Sebastian let his gaze drift around the room. It was an old-fashioned chamber, with solid oak furniture and a couple of gently worn, tapestry-covered chairs drawn up to the empty fireplace. Beside one of the chairs sat a woman’s sewing basket and embroidery frame, as if their owner had only just put them down. “Has he ever spoken to you of what happened aboard the Harmony?” Sebastian asked, bringing his gaze back to the physician’s face.

“You mean on his voyage home from India?” The doctor drew a straight-backed chair closer to the bed and sat. “Very little. Why?”

“I think the events on the ship are linked in some way to the deaths of Nicholas Thornton and the others. Sir Humphrey Carmichael and Lord Stanton were also passengers on that voyage.”

“Good God.” Then the inevitable conclusion must have occurred to him, because the doctor’s eyes opened wide. “Surely you’re not suggesting that—” He broke off, unable to put the thought into words.

“We have no way of knowing,” said Sebastian. “But what was done to the victims’ bodies does seem to suggest that the killer, at least, has reason to believe that the survivors of the Harmony resorted to cannibalism to stay alive.”

The doctor’s gaze fell to the shrunken, vacantly staring man in the bed. “No. I can’t believe it. I can’t believe he’d do such a thing. You didn’t know him. How could a man who dedicated his life to God, who could quote Cicero and Seneca at length, who was working on a new translation of the Confessions of St. Augustine—how could that man do something that violates one of the most basic tenets of our civilization?”

“Some men will do anything to stay alive.”

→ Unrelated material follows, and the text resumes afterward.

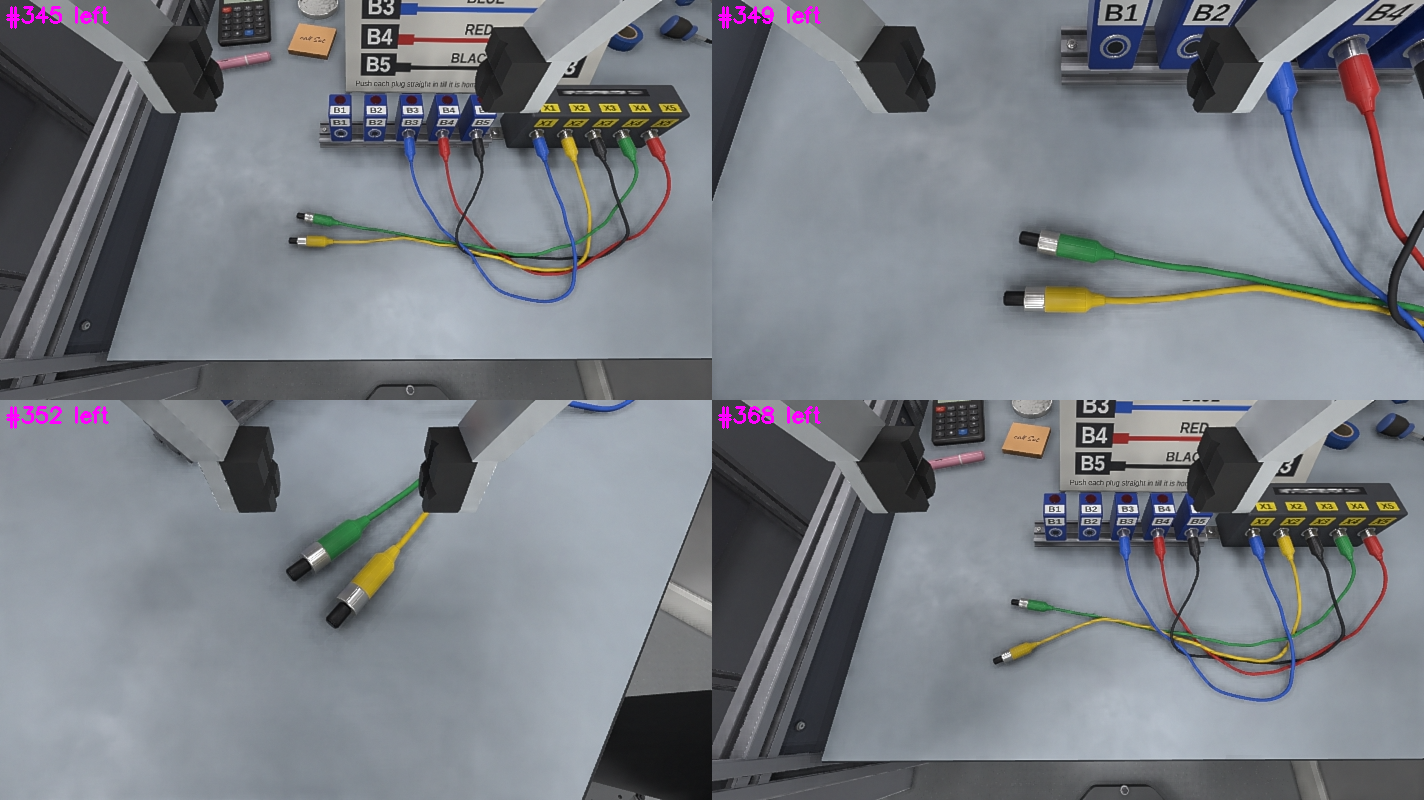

“Not this one,” said the doctor, one fist closing tightly around his old friend’s slack hand. “I don’t believe it.”

“Did he ever happen to mention the names of any of his shipmates, besides Carmichael and Stanton?”

Newman pursed his lips. “I believe there was another man and his wife. I seem to recall Mary Thornton mentioning them once or twice. A couple from somewhere up north.” He paused, thoughtful. “There was a spinster of a certain age and a younger gentleman who was with the East India Company. There may have been others, but I’m sorry, I couldn’t put a name to any of them.”

“It’s a start,” said Sebastian, turning toward the door.

The doctor stayed where he was, his gaze on the silent man in the bed. “If it’s true,” said Newman after a moment, “if the Reverend did do what you’re suggesting…he would see it as his fault, what happened to Nicholas. How could any father live with that kind of guilt?”

“Obviously he could not,” said Sebastian, and left the doctor there at the bedside of his dying friend.